At GiveWell, we’re committed to understanding the impact of our grantmaking and improving our decisions over time. That’s why we’ve begun conducting “lookbacks”—reviews of past grants, typically two to three years after making them, that assess how well they’ve met our initial expectations and what we can learn from them.
We conduct lookbacks for two main reasons: accountability and learning. By examining both the successes and challenges of past grants and publishing those findings on our website, we aim to be transparent about the impact of donor funding. Systematically reviewing past grants also helps us identify ways to improve our decision-making. When lookbacks identify challenges, lower-than-expected impact, or key questions that we think we should have an answer to, we use these findings to adjust our approach to similar grants in the future or prioritize follow-up research. When lookbacks show higher-than-expected impact, that’s valuable, too—in those cases, we made the error of underestimating impact and might be granting too little to certain programs.
Lookbacks compare what we thought would happen before making a grant to what we think happened after at least some of the grant’s activities have been completed and we’ve conducted follow-up research.

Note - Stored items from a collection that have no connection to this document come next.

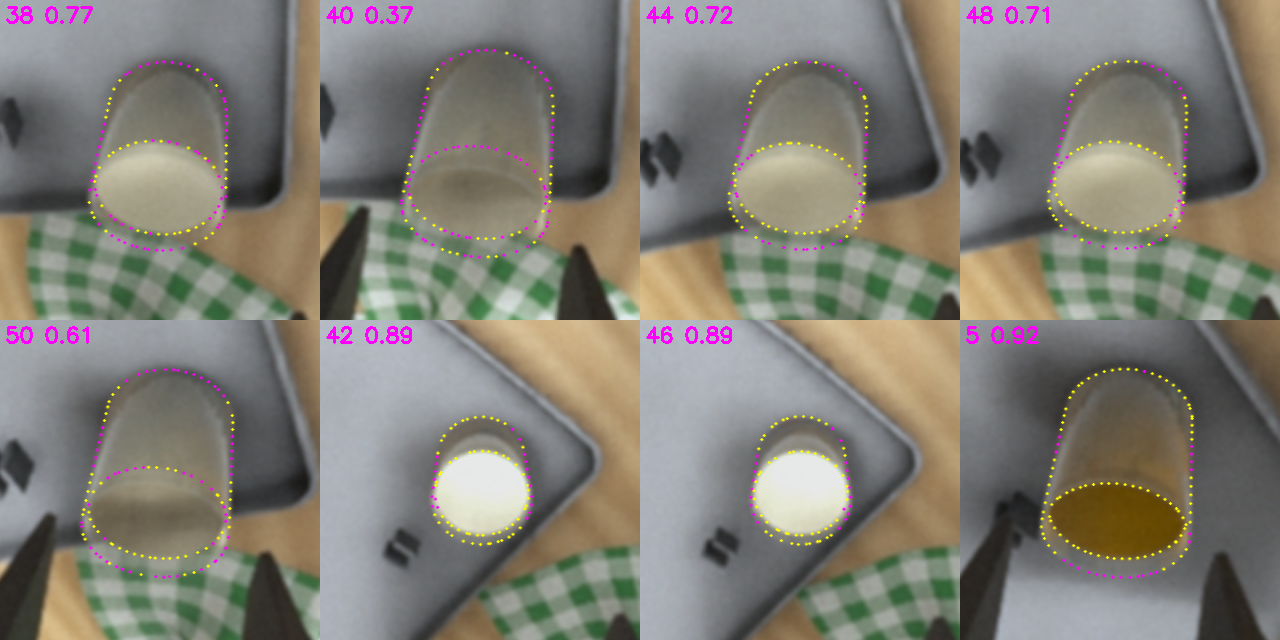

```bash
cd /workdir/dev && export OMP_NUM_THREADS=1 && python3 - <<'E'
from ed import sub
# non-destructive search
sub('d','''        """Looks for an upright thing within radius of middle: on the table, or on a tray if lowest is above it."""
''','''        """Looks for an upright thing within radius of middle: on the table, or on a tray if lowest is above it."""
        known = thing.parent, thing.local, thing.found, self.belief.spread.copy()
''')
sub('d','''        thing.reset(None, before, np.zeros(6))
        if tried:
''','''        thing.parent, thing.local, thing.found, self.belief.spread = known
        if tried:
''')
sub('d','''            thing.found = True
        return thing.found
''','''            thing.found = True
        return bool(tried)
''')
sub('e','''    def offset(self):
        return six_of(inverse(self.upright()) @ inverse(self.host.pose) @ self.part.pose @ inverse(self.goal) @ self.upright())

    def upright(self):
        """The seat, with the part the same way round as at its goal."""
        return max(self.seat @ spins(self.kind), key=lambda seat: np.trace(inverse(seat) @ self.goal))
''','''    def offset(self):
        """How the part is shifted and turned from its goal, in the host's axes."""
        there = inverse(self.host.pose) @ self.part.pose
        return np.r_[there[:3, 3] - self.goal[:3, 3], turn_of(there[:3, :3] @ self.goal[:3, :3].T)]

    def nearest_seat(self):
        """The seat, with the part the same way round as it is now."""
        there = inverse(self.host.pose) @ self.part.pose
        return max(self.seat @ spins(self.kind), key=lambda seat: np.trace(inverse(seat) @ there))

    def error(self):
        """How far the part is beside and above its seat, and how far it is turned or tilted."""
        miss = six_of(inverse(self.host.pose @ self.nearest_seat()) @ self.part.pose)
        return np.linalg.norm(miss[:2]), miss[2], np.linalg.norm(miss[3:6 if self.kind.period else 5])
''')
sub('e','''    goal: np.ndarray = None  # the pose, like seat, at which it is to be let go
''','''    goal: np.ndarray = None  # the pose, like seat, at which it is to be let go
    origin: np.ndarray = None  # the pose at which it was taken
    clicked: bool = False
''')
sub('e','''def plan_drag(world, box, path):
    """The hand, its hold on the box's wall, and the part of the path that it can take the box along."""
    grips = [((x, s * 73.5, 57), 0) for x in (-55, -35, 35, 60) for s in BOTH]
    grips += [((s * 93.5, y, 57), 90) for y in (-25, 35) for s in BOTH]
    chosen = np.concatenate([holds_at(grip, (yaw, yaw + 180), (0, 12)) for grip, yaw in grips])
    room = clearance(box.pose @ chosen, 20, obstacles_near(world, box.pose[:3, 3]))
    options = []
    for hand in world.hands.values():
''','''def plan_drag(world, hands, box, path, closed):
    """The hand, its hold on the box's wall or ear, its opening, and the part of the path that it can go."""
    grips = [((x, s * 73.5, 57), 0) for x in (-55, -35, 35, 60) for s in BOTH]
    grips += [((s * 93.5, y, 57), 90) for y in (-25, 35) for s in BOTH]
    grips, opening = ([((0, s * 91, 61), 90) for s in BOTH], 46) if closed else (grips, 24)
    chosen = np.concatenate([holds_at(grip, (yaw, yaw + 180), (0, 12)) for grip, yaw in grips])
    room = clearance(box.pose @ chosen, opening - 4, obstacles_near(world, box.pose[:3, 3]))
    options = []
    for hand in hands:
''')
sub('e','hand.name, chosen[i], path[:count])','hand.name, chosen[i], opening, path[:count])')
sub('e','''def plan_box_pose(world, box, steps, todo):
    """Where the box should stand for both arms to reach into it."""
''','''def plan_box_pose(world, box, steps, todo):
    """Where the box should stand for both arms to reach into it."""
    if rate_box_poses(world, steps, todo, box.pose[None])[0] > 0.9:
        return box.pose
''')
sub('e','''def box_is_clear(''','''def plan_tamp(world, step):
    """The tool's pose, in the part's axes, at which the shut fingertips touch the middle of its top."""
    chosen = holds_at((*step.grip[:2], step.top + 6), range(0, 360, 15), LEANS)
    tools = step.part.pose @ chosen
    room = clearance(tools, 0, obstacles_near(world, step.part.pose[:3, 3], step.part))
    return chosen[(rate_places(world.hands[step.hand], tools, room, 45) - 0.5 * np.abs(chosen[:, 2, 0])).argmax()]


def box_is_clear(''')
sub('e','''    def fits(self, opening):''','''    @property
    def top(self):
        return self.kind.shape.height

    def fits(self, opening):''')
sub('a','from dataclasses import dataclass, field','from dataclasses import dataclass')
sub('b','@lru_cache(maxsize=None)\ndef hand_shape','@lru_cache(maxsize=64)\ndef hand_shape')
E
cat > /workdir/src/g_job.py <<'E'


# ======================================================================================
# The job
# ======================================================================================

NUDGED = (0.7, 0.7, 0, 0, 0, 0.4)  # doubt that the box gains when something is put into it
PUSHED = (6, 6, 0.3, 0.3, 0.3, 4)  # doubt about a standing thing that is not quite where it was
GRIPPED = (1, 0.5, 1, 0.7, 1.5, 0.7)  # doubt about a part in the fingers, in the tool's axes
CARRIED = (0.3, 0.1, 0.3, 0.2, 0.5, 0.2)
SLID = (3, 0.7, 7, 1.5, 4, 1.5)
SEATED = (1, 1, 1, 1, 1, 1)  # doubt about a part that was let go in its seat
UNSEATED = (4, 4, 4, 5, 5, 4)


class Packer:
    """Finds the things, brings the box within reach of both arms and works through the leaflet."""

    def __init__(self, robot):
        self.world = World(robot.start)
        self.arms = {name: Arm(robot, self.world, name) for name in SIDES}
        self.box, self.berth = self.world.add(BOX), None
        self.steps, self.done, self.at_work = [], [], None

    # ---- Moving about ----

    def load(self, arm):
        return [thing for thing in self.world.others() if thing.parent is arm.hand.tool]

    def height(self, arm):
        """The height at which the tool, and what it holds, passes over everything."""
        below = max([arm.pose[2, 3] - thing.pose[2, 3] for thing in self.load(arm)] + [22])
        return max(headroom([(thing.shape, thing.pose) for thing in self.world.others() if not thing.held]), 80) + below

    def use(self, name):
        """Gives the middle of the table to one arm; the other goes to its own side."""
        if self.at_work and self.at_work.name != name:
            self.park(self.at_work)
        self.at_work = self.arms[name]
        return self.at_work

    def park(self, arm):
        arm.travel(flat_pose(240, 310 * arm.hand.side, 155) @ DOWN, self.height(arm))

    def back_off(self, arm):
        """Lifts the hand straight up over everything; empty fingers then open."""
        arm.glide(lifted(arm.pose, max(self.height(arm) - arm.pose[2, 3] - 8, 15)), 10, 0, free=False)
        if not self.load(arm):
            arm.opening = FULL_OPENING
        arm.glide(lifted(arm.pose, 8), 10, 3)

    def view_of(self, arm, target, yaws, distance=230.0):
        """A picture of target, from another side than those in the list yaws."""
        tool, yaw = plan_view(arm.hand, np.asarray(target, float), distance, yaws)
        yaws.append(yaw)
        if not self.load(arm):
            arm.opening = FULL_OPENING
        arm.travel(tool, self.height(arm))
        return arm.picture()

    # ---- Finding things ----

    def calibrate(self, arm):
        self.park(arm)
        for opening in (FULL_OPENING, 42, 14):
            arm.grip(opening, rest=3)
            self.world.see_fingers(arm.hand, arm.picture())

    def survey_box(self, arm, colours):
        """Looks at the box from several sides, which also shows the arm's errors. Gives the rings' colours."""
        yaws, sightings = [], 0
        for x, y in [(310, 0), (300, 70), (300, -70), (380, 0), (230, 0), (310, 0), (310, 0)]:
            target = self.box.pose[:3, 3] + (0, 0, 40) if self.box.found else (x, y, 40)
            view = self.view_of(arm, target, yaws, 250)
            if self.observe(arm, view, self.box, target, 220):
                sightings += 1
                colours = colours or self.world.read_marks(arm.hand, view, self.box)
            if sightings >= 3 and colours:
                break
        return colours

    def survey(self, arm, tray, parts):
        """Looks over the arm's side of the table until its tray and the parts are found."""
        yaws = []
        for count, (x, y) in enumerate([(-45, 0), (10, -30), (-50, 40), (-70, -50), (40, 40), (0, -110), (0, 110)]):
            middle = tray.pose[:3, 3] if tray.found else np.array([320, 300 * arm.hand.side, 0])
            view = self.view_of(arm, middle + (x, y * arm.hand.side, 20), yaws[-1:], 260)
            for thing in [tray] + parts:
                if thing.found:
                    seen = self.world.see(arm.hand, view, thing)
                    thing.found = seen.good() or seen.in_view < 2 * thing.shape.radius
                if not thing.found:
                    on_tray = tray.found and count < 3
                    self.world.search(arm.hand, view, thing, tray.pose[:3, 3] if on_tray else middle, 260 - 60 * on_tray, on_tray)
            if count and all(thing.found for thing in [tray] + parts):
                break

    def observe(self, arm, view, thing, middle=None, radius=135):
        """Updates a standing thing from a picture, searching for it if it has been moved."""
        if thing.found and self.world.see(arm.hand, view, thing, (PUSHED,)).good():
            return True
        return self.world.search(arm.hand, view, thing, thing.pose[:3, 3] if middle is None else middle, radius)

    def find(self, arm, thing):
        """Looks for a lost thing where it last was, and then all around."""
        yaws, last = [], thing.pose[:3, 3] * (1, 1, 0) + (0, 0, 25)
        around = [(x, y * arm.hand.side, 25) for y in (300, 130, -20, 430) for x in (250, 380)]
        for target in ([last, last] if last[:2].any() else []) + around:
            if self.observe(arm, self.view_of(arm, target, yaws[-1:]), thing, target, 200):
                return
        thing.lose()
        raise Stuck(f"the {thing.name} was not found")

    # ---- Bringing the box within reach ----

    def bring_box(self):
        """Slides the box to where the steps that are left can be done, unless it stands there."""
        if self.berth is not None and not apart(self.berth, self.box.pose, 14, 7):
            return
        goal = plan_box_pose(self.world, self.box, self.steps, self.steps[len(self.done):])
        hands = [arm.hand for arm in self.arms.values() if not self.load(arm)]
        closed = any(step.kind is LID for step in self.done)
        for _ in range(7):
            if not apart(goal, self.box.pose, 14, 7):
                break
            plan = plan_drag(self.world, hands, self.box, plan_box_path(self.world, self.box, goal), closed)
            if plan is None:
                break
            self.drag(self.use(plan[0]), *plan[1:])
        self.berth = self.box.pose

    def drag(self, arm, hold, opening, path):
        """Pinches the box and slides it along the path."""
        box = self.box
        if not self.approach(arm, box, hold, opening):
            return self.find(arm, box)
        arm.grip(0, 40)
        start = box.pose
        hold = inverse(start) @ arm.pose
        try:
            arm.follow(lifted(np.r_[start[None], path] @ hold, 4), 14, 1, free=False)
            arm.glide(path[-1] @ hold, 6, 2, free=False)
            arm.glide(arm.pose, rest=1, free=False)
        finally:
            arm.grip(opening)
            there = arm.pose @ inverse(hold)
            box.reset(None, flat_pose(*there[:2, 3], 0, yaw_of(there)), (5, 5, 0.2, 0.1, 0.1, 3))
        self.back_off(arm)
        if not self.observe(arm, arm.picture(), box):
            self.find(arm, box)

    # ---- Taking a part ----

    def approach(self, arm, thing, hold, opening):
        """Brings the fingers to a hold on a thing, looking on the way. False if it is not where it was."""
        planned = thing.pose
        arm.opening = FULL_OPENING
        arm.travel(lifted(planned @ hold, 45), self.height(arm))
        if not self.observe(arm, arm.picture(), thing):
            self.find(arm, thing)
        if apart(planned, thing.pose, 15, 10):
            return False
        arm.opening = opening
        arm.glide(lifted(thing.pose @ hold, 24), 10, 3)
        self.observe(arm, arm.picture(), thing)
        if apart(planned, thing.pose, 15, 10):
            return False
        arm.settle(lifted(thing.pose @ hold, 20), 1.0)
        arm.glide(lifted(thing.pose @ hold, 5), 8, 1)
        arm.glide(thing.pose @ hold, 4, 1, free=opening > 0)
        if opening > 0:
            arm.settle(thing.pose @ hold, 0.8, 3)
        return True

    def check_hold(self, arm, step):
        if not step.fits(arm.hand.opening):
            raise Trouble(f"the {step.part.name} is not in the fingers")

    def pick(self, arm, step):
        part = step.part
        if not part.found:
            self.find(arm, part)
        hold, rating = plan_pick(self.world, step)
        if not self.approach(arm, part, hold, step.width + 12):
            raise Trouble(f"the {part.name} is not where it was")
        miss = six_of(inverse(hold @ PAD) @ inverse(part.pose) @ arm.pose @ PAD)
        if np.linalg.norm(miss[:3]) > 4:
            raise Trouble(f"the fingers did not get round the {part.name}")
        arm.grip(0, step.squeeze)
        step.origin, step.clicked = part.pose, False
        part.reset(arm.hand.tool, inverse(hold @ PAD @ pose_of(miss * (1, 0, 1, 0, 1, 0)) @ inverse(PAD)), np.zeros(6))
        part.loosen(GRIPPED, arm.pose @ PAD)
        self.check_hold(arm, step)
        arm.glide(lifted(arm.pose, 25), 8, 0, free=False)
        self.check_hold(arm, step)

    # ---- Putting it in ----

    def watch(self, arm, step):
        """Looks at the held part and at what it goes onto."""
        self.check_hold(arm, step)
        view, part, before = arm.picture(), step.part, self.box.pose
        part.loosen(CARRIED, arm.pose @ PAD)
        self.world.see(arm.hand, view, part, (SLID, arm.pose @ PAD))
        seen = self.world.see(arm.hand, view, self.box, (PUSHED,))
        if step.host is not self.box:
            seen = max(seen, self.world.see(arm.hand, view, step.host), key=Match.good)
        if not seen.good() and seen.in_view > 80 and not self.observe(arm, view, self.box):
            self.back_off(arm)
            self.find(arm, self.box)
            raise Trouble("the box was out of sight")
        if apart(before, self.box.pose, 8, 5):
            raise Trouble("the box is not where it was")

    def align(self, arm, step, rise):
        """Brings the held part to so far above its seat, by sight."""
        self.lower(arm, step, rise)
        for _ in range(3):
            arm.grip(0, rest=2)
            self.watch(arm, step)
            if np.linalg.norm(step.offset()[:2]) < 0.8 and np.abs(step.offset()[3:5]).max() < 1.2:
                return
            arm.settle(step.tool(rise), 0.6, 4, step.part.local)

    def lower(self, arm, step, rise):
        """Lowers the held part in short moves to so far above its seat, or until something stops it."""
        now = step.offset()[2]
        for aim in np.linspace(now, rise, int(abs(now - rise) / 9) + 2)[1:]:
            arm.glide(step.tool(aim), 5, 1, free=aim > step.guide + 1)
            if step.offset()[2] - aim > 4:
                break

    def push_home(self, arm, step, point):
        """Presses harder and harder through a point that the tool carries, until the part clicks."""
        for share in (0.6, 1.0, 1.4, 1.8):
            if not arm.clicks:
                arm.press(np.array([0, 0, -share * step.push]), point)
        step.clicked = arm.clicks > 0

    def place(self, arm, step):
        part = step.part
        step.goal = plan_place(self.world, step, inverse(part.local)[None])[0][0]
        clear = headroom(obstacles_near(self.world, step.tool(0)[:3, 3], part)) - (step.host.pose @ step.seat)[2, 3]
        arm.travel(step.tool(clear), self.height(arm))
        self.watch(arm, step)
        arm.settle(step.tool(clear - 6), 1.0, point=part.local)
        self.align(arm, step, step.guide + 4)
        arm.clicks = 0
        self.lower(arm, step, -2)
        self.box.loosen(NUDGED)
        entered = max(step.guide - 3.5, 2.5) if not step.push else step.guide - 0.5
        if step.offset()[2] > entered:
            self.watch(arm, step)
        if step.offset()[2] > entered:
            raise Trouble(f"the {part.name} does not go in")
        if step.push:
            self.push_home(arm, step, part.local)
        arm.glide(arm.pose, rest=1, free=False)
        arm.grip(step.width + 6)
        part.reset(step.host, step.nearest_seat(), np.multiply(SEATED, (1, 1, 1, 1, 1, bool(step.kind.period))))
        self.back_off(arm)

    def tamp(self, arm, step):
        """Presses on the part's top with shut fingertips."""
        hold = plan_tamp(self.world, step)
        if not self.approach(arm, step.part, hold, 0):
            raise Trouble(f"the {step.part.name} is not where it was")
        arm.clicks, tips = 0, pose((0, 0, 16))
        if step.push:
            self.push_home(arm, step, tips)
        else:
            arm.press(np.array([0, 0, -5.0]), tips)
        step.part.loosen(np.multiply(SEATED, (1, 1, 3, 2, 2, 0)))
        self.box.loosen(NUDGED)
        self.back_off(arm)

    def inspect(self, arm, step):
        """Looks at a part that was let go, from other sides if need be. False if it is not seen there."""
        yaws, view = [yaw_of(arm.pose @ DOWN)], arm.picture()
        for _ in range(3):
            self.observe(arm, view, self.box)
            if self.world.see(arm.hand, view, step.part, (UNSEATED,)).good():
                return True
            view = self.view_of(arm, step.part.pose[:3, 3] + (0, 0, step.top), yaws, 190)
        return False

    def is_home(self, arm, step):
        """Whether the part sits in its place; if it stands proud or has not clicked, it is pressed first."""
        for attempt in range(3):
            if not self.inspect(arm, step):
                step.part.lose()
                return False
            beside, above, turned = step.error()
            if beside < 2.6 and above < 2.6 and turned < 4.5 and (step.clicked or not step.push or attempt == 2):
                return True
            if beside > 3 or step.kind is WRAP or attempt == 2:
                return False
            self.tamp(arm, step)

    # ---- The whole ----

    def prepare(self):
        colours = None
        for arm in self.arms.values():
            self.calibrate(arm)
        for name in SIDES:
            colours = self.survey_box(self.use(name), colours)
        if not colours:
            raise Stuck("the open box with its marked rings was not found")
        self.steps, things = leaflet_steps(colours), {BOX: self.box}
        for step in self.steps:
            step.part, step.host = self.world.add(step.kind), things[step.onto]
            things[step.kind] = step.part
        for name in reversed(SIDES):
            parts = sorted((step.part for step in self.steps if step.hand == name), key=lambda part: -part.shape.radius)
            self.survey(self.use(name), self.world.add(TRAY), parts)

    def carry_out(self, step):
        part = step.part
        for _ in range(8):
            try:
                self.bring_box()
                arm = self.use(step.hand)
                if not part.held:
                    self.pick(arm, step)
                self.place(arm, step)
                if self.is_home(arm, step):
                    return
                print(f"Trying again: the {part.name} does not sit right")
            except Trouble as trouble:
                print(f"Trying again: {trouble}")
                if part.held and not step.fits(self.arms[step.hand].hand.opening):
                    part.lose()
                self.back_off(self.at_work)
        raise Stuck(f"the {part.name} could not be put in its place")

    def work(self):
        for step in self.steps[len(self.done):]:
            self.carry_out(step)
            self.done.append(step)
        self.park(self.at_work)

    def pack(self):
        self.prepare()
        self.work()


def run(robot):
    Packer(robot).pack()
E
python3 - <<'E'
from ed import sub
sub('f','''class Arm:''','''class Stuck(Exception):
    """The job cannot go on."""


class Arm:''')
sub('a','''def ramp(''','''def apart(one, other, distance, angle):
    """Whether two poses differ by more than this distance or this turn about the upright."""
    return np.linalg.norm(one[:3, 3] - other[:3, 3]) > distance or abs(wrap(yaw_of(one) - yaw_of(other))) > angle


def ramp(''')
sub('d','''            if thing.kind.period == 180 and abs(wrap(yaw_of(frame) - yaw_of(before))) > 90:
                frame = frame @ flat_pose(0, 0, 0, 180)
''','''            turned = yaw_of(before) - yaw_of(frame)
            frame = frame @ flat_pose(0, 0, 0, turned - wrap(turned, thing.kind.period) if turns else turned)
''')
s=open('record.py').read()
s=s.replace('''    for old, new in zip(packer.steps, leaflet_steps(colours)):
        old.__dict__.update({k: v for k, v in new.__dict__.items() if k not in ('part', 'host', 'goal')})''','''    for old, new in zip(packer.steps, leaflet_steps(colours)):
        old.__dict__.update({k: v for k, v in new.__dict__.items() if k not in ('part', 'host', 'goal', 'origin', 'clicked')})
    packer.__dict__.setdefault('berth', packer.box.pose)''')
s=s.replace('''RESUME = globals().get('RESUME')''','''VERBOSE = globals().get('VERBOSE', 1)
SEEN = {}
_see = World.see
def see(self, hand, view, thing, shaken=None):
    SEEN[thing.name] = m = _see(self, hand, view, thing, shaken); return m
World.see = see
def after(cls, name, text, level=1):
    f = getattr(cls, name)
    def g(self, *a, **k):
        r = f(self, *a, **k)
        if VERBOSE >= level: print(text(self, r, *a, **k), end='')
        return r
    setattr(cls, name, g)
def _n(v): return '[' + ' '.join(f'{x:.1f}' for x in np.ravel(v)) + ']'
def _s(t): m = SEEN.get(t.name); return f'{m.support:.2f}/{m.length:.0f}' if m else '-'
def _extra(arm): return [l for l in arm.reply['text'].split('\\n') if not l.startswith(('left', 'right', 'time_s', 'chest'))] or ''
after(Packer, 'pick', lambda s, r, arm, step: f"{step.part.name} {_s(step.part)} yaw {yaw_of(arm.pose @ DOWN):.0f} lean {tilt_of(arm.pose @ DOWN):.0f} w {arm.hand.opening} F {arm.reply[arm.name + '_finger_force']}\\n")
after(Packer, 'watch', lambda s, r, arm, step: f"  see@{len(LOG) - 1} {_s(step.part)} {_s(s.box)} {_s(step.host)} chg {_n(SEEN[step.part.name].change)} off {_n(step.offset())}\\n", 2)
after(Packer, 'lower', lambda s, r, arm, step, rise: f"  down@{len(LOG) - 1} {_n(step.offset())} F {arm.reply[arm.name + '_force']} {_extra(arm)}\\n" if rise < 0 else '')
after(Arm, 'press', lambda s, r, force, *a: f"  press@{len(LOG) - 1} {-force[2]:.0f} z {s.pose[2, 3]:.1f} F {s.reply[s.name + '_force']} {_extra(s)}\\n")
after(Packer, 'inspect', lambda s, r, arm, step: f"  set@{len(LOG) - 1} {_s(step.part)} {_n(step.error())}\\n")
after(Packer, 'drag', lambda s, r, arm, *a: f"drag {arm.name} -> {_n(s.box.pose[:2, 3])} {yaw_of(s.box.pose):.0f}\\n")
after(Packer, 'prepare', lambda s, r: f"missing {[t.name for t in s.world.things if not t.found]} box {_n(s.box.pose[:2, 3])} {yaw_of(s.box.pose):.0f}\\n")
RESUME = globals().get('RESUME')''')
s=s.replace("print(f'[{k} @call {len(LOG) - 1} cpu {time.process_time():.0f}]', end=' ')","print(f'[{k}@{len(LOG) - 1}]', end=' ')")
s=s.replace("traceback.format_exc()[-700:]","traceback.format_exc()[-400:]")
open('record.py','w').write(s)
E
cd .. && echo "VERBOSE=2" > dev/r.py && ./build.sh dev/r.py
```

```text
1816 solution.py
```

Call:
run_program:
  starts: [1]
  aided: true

While we can’t know everything about a grant’s true impact, we can learn a lot by talking to grantees and external stakeholders, reviewing program data, and updating our research. We then create a new cost-effectiveness analysis with this updated information and compare it to our original estimates. There’s a lot we can’t know with certainty—like how many lives were saved because of a grant—but we believe these lookbacks teach us a lot about the quality of our past decisions and how to improve.
Lookbacks at two different scales
We recently completed our first two lookbacks: one reviewed all 10 of the grants we have made to New Incentives for childhood vaccination incentives in northern Nigeria (totaling $120 million), and the other reviewed a single $7.5 million grant to Helen Keller Intl for vitamin A supplementation expansion in Nigeria. We reviewed all New Incentives grants together since they implement the same program model with consistent implementation and data collection across the northern Nigerian states where they work. For Helen Keller, we focused on just one expansion grant rather than the entire portfolio we support, which would have been too complex for a single lookback. We selected these grants for our initial lookbacks because enough time had passed to observe meaningful outcomes, the findings could inform upcoming grant decisions, and the grants were large or otherwise important to our portfolio.